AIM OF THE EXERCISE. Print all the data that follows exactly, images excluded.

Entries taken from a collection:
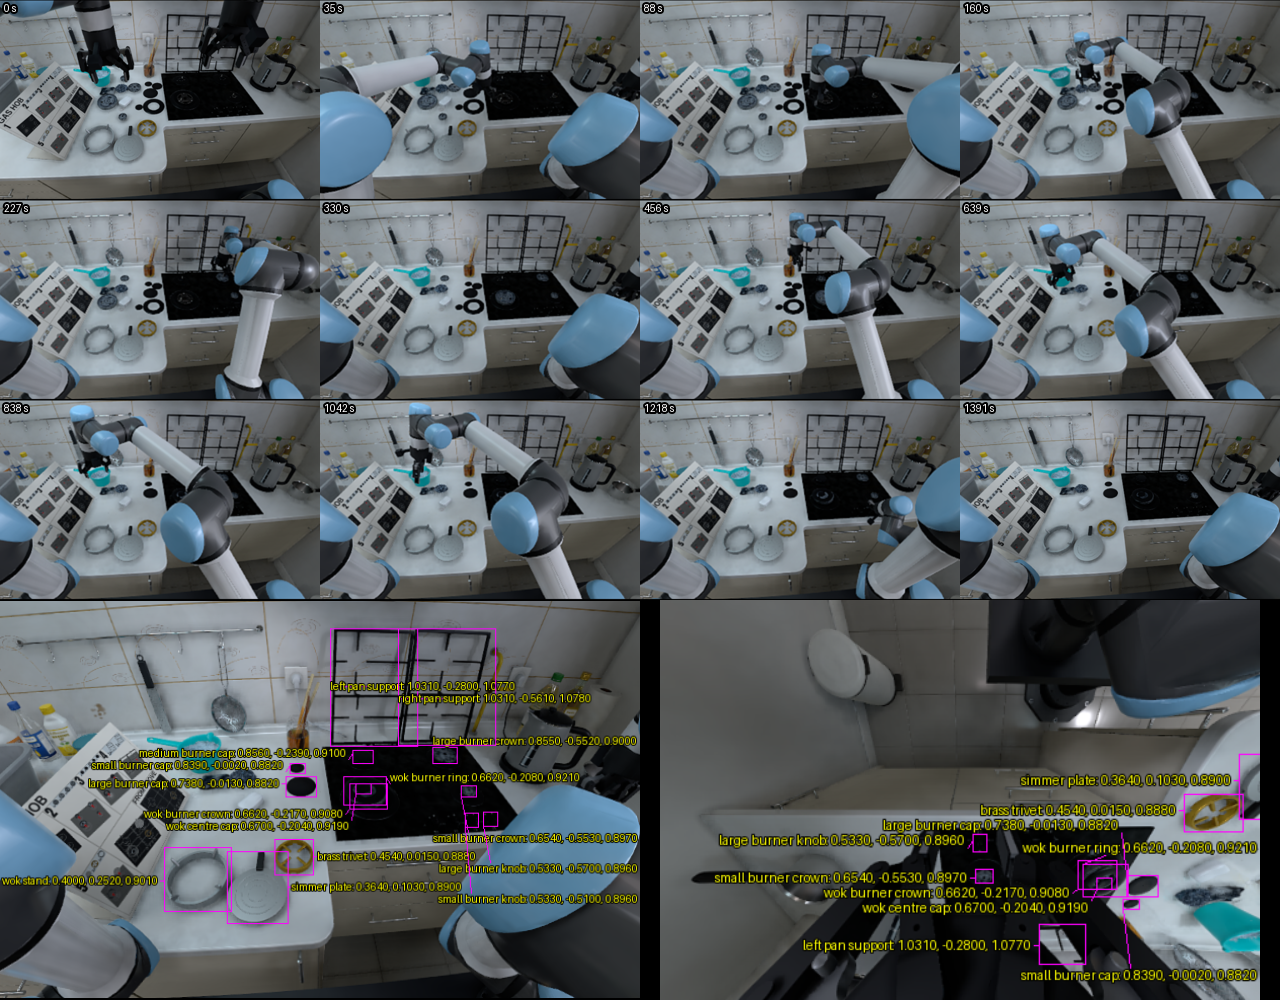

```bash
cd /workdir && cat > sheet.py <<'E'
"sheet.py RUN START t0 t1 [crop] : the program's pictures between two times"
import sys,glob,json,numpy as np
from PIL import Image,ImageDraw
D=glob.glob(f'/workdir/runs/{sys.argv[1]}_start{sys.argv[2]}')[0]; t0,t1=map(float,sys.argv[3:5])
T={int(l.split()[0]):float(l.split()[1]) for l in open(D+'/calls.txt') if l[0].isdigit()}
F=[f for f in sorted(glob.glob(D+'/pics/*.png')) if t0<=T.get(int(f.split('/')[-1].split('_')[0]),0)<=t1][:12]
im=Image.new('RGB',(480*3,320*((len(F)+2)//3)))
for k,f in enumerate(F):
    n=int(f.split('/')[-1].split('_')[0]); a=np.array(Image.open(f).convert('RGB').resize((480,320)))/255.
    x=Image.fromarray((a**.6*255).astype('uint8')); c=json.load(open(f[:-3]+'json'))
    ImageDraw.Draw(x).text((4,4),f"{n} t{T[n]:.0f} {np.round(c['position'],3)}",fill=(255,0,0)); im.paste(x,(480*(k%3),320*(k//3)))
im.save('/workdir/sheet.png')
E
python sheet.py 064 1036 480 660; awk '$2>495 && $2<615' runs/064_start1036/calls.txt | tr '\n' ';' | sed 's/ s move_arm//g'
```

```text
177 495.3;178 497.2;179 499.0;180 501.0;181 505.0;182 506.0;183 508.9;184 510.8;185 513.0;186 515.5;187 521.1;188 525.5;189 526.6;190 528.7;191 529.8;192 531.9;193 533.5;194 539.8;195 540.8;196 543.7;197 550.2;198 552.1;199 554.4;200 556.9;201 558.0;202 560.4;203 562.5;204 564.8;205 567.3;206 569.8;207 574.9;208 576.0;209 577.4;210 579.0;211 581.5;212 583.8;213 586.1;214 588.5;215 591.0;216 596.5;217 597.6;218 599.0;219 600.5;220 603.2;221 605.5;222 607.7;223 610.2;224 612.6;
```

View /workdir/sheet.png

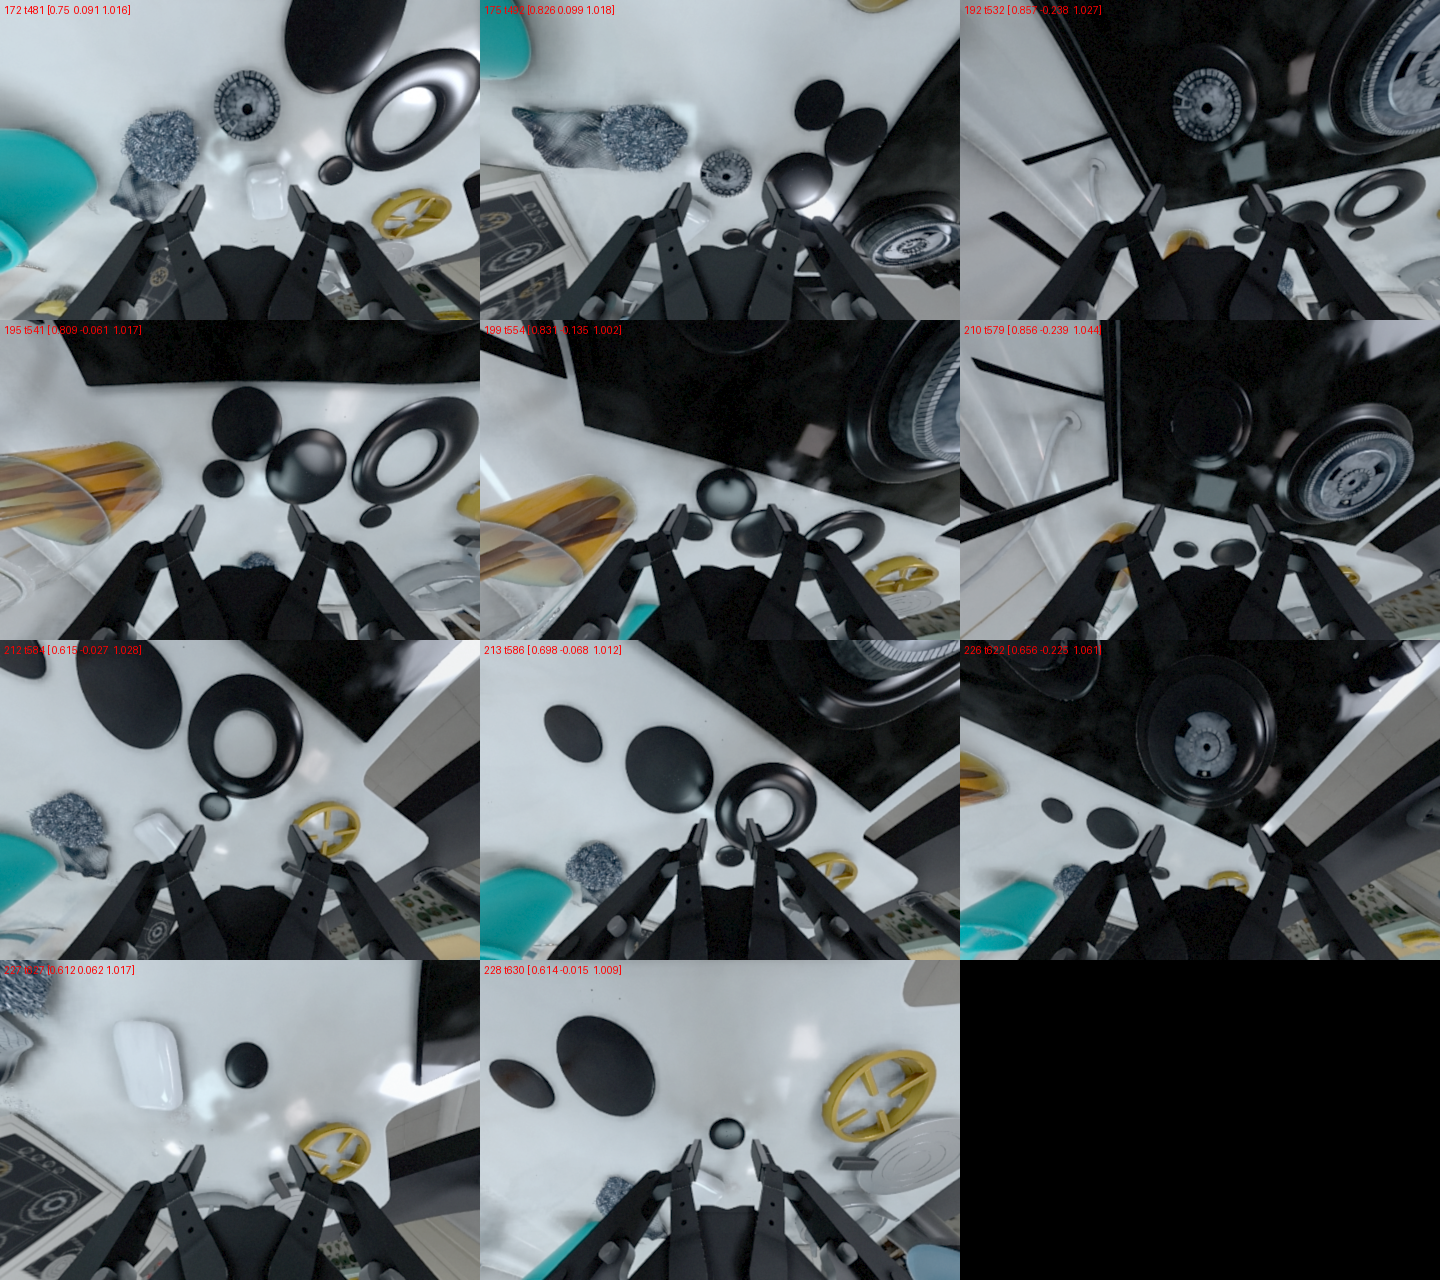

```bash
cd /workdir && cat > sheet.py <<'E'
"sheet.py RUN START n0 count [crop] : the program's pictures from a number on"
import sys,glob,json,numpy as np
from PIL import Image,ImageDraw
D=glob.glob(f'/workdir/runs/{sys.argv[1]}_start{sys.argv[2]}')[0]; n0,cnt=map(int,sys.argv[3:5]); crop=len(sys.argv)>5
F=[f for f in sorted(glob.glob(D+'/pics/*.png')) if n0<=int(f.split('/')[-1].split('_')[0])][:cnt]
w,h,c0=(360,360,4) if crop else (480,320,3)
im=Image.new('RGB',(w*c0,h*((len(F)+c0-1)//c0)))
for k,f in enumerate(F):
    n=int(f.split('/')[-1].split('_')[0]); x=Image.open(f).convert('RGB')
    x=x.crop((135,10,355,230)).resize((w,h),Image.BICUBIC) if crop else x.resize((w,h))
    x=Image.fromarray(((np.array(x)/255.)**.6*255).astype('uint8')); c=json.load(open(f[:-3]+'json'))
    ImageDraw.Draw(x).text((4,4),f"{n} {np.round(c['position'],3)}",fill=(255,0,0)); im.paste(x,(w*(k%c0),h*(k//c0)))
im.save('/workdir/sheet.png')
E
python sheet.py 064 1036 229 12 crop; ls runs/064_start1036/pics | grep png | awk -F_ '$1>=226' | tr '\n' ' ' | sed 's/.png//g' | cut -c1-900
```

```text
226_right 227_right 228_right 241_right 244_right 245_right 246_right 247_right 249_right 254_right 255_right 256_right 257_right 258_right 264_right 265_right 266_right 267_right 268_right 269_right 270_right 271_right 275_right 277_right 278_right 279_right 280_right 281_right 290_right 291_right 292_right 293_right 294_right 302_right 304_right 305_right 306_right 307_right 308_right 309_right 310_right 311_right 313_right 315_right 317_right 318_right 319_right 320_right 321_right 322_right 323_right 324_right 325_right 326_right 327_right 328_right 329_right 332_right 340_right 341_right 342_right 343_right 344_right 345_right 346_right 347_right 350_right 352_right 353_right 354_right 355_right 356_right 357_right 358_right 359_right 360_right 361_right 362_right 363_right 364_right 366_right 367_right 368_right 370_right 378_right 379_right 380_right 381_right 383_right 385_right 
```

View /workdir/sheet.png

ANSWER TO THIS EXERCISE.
```bash
cd /workdir && cat > sheet.py <<'E'
"sheet.py RUN START t0 t1 [crop] : the program's pictures between two times"
import sys,glob,json,numpy as np
from PIL import Image,ImageDraw
D=glob.glob(f'/workdir/runs/{sys.argv[1]}_start{sys.argv[2]}')[0]; t0,t1=map(float,sys.argv[3:5])
T={int(l.split()[0]):float(l.split()[1]) for l in open(D+'/calls.txt') if l[0].isdigit()}
F=[f for f in sorted(glob.glob(D+'/pics/*.png')) if t0<=T.get(int(f.split('/')[-1].split('_')[0]),0)<=t1][:12]
im=Image.new('RGB',(480*3,320*((len(F)+2)//3)))
for k,f in enumerate(F):
    n=int(f.split('/')[-1].split('_')[0]); a=np.array(Image.open(f).convert('RGB').resize((480,320)))/255.
    x=Image.fromarray((a**.6*255).astype('uint8')); c=json.load(open(f[:-3]+'json'))
    ImageDraw.Draw(x).text((4,4),f"{n} t{T[n]:.0f} {np.round(c['position'],3)}",fill=(255,0,0)); im.paste(x,(480*(k%3),320*(k//3)))
im.save('/workdir/sheet.png')
E
python sheet.py 064 1036 480 660; awk '$2>495 && $2<615' runs/064_start1036/calls.txt | tr '\n' ';' | sed 's/ s move_arm//g'
```

```text
177 495.3;178 497.2;179 499.0;180 501.0;181 505.0;182 506.0;183 508.9;184 510.8;185 513.0;186 515.5;187 521.1;188 525.5;189 526.6;190 528.7;191 529.8;192 531.9;193 533.5;194 539.8;195 540.8;196 543.7;197 550.2;198 552.1;199 554.4;200 556.9;201 558.0;202 560.4;203 562.5;204 564.8;205 567.3;206 569.8;207 574.9;208 576.0;209 577.4;210 579.0;211 581.5;212 583.8;213 586.1;214 588.5;215 591.0;216 596.5;217 597.6;218 599.0;219 600.5;220 603.2;221 605.5;222 607.7;223 610.2;224 612.6;
```

View /workdir/sheet.png


```bash
cd /workdir && cat > sheet.py <<'E'
"sheet.py RUN START n0 count [crop] : the program's pictures from a number on"
import sys,glob,json,numpy as np
from PIL import Image,ImageDraw
D=glob.glob(f'/workdir/runs/{sys.argv[1]}_start{sys.argv[2]}')[0]; n0,cnt=map(int,sys.argv[3:5]); crop=len(sys.argv)>5
F=[f for f in sorted(glob.glob(D+'/pics/*.png')) if n0<=int(f.split('/')[-1].split('_')[0])][:cnt]
w,h,c0=(360,360,4) if crop else (480,320,3)
im=Image.new('RGB',(w*c0,h*((len(F)+c0-1)//c0)))
for k,f in enumerate(F):
    n=int(f.split('/')[-1].split('_')[0]); x=Image.open(f).convert('RGB')
    x=x.crop((135,10,355,230)).resize((w,h),Image.BICUBIC) if crop else x.resize((w,h))
    x=Image.fromarray(((np.array(x)/255.)**.6*255).astype('uint8')); c=json.load(open(f[:-3]+'json'))
    ImageDraw.Draw(x).text((4,4),f"{n} {np.round(c['position'],3)}",fill=(255,0,0)); im.paste(x,(w*(k%c0),h*(k//c0)))
im.save('/workdir/sheet.png')
E
python sheet.py 064 1036 229 12 crop; ls runs/064_start1036/pics | grep png | awk -F_ '$1>=226' | tr '\n' ' ' | sed 's/.png//g' | cut -c1-900
```

```text
226_right 227_right 228_right 241_right 244_right 245_right 246_right 247_right 249_right 254_right 255_right 256_right 257_right 258_right 264_right 265_right 266_right 267_right 268_right 269_right 270_right 271_right 275_right 277_right 278_right 279_right 280_right 281_right 290_right 291_right 292_right 293_right 294_right 302_right 304_right 305_right 306_right 307_right 308_right 309_right 310_right 311_right 313_right 315_right 317_right 318_right 319_right 320_right 321_right 322_right 323_right 324_right 325_right 326_right 327_right 328_right 329_right 332_right 340_right 341_right 342_right 343_right 344_right 345_right 346_right 347_right 350_right 352_right 353_right 354_right 355_right 356_right 357_right 358_right 359_right 360_right 361_right 362_right 363_right 364_right 366_right 367_right 368_right 370_right 378_right 379_right 380_right 381_right 383_right 385_right 
```

View /workdir/sheet.png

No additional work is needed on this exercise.